Внятно структурированный комплекс материалов «Антологии» помогает понять, какую роль сыграли события 1878–1881 гг. в том, что считается переломом мировоззрения Толстого – начала реализации задуманного еще в Севастополе плана. 4 марта 1855 г. он записал в дневнике: «Вчера разговор о божественном и вере навел меня на громадную мысль, осуществлению которой я чувствую себя способным посвятить жизнь. – Мысль эта – основание новой религии, соответствующей развитию человечества, религии Христа, но очищенной от веры и таинственности, религии практической, не обещающей будущее блаженство, но дающей блаженство на земле»[483].

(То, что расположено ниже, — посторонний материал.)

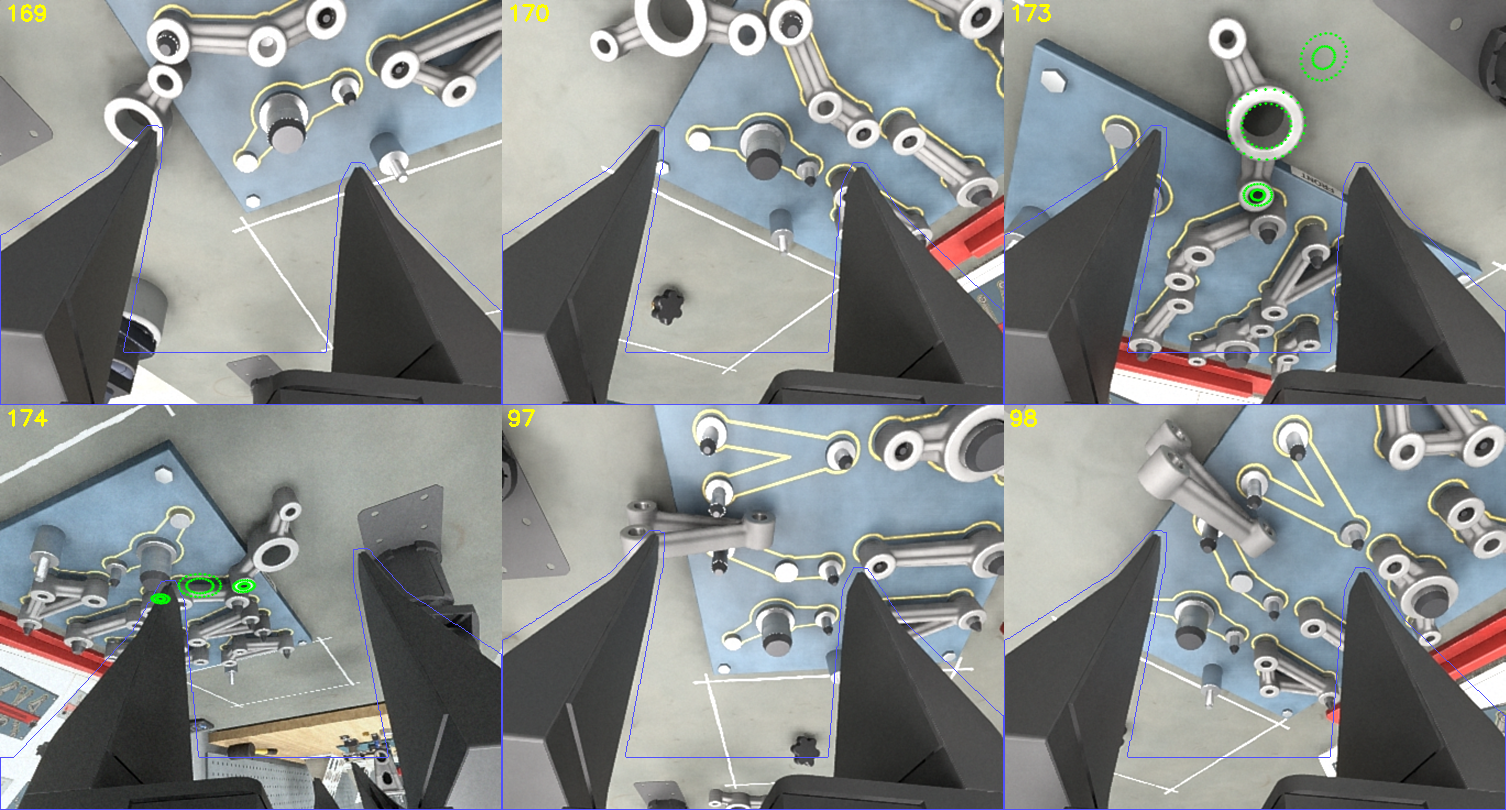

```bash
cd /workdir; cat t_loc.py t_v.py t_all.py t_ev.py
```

Он отложил исполнение этого замысла на много лет, но теперь – уже прославленным автором «Войны и мира», знаменитым писателем, потрясенный разворачивающейся на его глазах трагедией, он решил приступить к реализации этой «великой грандиозной» мысли. И одновременно стала принимать четкие очертания его антигосударственническая доктрина, поскольку он определил для себя виновников происходящего. Уже после гибели Александра II, в июне 1881 г., он писал тому же Страхову: «Вы отвечаете мне: “…и я не хочу слышать ни о какой борьбе, ни о каких убеждениях, если они приводят к этому и т. д.” Но если вы обсуждаете дело, то вы обязаны слышать. Я вижу, что юношу прекрасного Осинского повесили в Киеве. И я не имею никакого права осуждать тех, кто повесил Осинского, если я не хочу слышать ни о какой борьбе. – Только если я хочу слышать, только тогда я узнаю, что Осинский был революционер и писал прокламации <…> Ваша точка зрения мне очень, очень знакома (она распространена теперь и очень мне не сочувственна). Нигилисты – это название каких-то ужасных существ, имеющих только подобие человеческое. И вы делаете исследование над этими существами. И по вашим исследованиям оказывается, что даже когда они жертвуют своею жизнью для духовной цели, они делают не добро, но действуют по каким-то психологическим причинам бессознательно и дурно.
Я не могу разделить этого взгляда и считаю его дурным. Человек всегда хорош, и если он делает дурно, то надо искать источник зла в соблазнах, вовлекших его в зло, а не в дурных свойствах гордости, невежества. И для того, чтобы указать соблазны, вовлекшие революционеров в убийство, нечего далеко ходить. Переполненная Сибирь, тюрьмы, войны, виселицы, нищета народа, кощунство, жадность и жестокость властей – не отговорки, но настоящий источник соблазна»[484].
Последний пассаж вполне годился для агитационной листовки «Народной воли».
Думающий читатель «Антологии» получает возможность сопоставить два ключевых по своему смыслу текста – обращение Исполнительного комитета к Александру III после убийства его отца с предложением сотрудничества на определенных условиях, и обращение к императору Льва Толстого с горячей просьбой простить убийц, совершив истинно христианский поступок, который изменит всю атмосферу в стране.
Оба документа, включенные в «Антологию», каждый по-своему демонстрируют трагическую парадоксальность ситуации – попытку найти спасительный компромисс там, где компромисс был уже невозможен.
Принципиальное достоинство «Антологии» еще и в том, что, осваивая этот мощный документальный комплекс, двигаясь сквозь события и судьбы, мы начинаем осознавать опасную внутреннюю противоречивость этого пласта русского освободительного движения.
Одна из сохранившихся заметок Гефтера, отмечающих движение замысла, называется «Еще о народничестве как утопии выбора». Ключевое слово сказано – «утопия». Это понятие помогает осознать роковую особенность всех великих революций, деятели которых – Кромвель, Робеспьер, Ленин (со своими сторонниками) – претендовали на создание «прекрасного нового мира». Утопический элемент неизбежно присутствовал в каждом революционном движении.
Поразительной чертой русского народничества, нашедшего свое предельное выражение в терроре «Народной воли», было то, что основой его идеологии и решающим стимулом к радикальному действию оказывается глубоко утопическое миропредставление, восходящее к мечтаниям людей сороковых годов, умевших совместить в своем сознании любовь как ведущую идею и порожденную этой безудержной любовью уверенность в неизбежности насилия.
Белинский, в последние годы своей жизни возлагавший большие надежды на гильотину, в молодости начинал свой путь с исповедания теории любви, предложенной его другом Николаем Станкевичем, но Белинским развитой и усложненной. Любовь была объявлена единственным средством возвыситься до «абсолютного духа жизни» и, соответственно, до осознания своего предназначения.